Em um cenário mundial de guerra na Ucrânia e de emergência climática, o aumento de preços e a crise de abastecimento tornam-se uma questão global que se incrementa a um problema inflacionário há muito conhecido na Argentina. Neste contexto, o presidente Alberto Fernández tem tomado medidas para conter a inflação mensal média de 5,3%, com projeção de 70% para este ano, porém tem enfrentado resistência de alguns grupos, como o do agronegócio.
Para conter a inflação, o governo argentino busca separar os preços internos e os internacionais, garantindo abastecimento e acesso aos alimentos. Assim, a Casa Rosada lançou a possibilidade de aplicar novas medidas de aumento às exportações de commodities (chamadas de retenções na Argentina), em particular as que a Argentina mais exporta, como soja, trigo, milho e girassol.
“O instrumento com o qual se desacoplam mais facilmente os preços internos do internacional são as retenções”, disse o presidente, em entrevista à Rádio con Vos. Mas, seguiu Fernández, “o setor do ‘campo’ interpreta que são medidas contra ele”, afirmou, ressaltando que não contaria com os votos suficientes no Congresso para aprovar a medida e conter a inflação.
Neste plano de conter a inflação, a retenção aparece como uma ferramenta com dois fins pontuais: desacoplar preços internos dos internacionais e evitar o impacto sobre a população e, por outro lado, serve como ferramenta redistributiva, porque, em um contexto de lucro extraordinário das grandes empresas e exportadores, permite redistribuir a outros setores por meio de políticas concretas do Estado.
A guerra gerou contração na oferta, principalmente de trigo e milho, e uma dinâmica de aumentos de preços persistentes. Aplicar retenções até pode baixar o preço, mas não vai cortar a inércia inflacionária, que é o real problema na Argentina, alertam alguns economistas ouvidos pelo Brasil de Fato.
Na tentativa de conter a inflação, também o reajuste de impostos sobre os produtos enviados ao exterior afeta um setor com grande influência política e o principal gerador de divisas para o país: o agroexportador. Diante das discordâncias, o governo não tem apoio da sua própria ala no gabinete.
Há outro projeto do Executivo, o imposto sobre o lucro extraordinário, que também não passou da expectativa. Ainda há quem defenda no governo argentino a entrada de dólares, em meio a uma busca de fortalecimento das reservas para pagar ao Fundo Monetário Internacional (FMI), mas também não há unanimidade para esta intenção.

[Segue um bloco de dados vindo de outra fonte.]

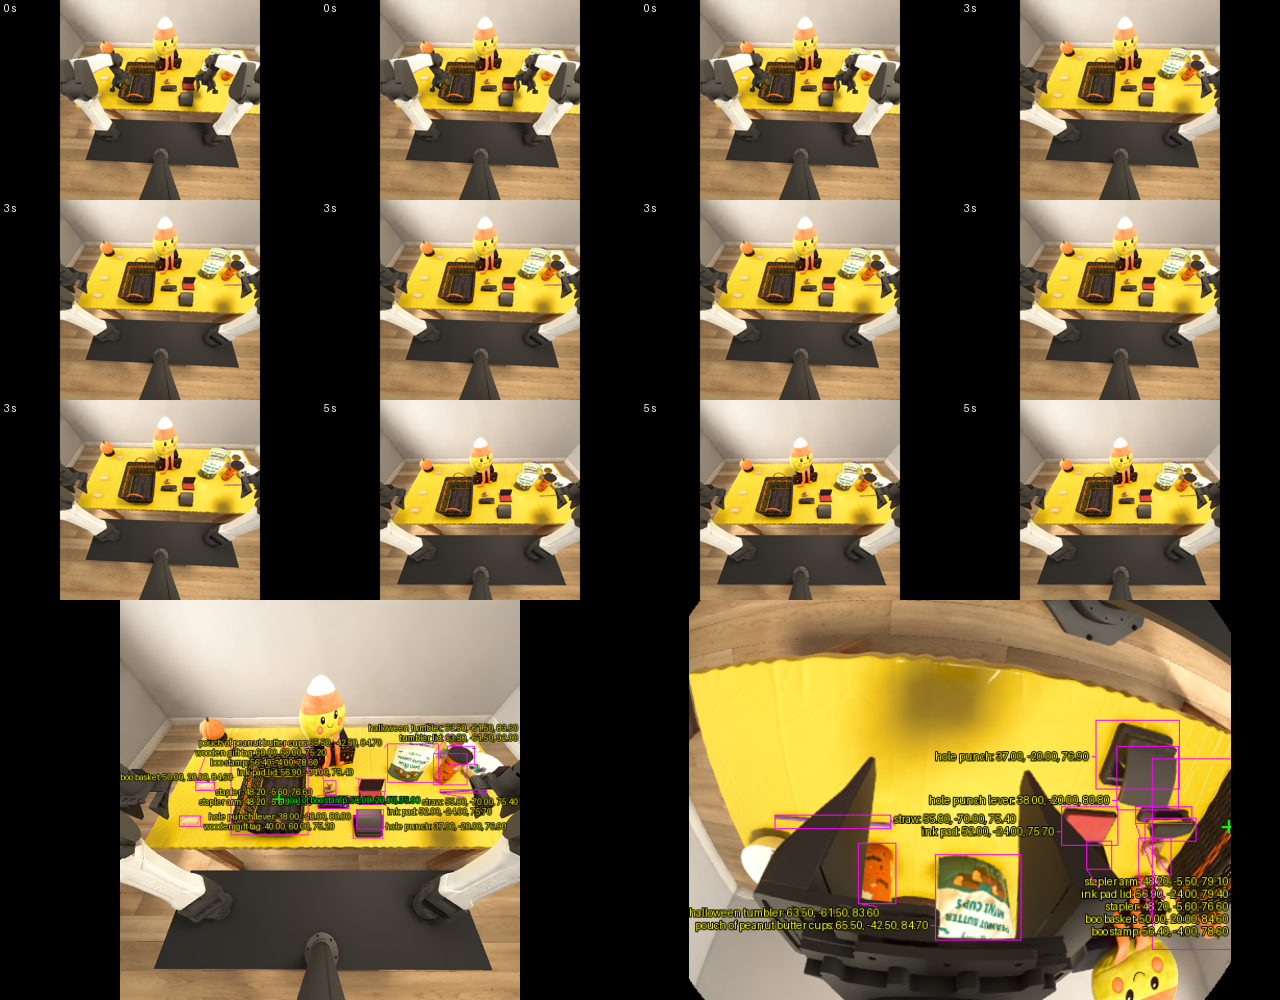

Sem conter a inflação, mundo pode atravessar uma catástrofe alimentar
A guerra entre a Rússia e a Ucrânia vem afetando os preços e a oferta de alimentos e energia no mundo, o que encarece também a própria produção de alimentos em todas as suas etapas.
A revista britânicaThe Economist diagnosticou em edição recente que o mundo pode atravessar uma “catástrofe alimentar”, em um cenário de crise climática e de abastecimento global. Alerta, neste caso, que o acesso aos alimentos depende não apenas de renda, mas de decisões políticas.
Segundo o Instituto Internacional de Pesquisa de Políticas Alimentares, já são pelo menos 23 países que aumentaram os impostos sobre as exportações. É o caso da Índia, segundo maior produtor de trigo no mundo, que proibiu as exportações diante da forte onda de calor que afeta a região, com registros de 50ºC. A iniciativa foi criticada pelo G7, que chamou a Índia a “cumprir seu dever como membro do G20”, como afirmou o ministro alemão Cem Özdemir.
A Argentina conta com políticas restritivas sobre as exportações de cortes de carne e de preços máximos com o programa Cortes Cuidados. No entanto, os preços continuam subindo, com a resistência, nesse caso, do setor frigorífico.
Na opinião de economistas consultados pelo Brasil de Fato, qualquer política de impostos, ou de atualização de impostos, não vai agradar o setor agroexportador, que não perdeu durante a pandemia e que, se feita uma comparação na curva de lucros, está acima do crescimento geral da economia.
No caso do trigo e do milho, as políticas vigentes são de quotas de exportação, com um volume de exportação pré-determinado pelo governo para garantir o abastecimento interno. As políticas de incentivo ao controle de preços existem, mas estão em estudo outras medidas de fiscalização.
O fato de que o país atravessa um ano pré-eleitoral também entra em questão. Analistas do setor industrial apontam que o setor que mais gera dólares ao país pode perfeitamente deixar de vender parte de seus grãos à espera de um novo cenário político em 2023. Portanto, uma parte mais cautelosa do governo não quer gerar problemas em níveis comerciais em um contexto em que a Argentina precisa de reservas e se comprometeu com o FMI a acumular divisas.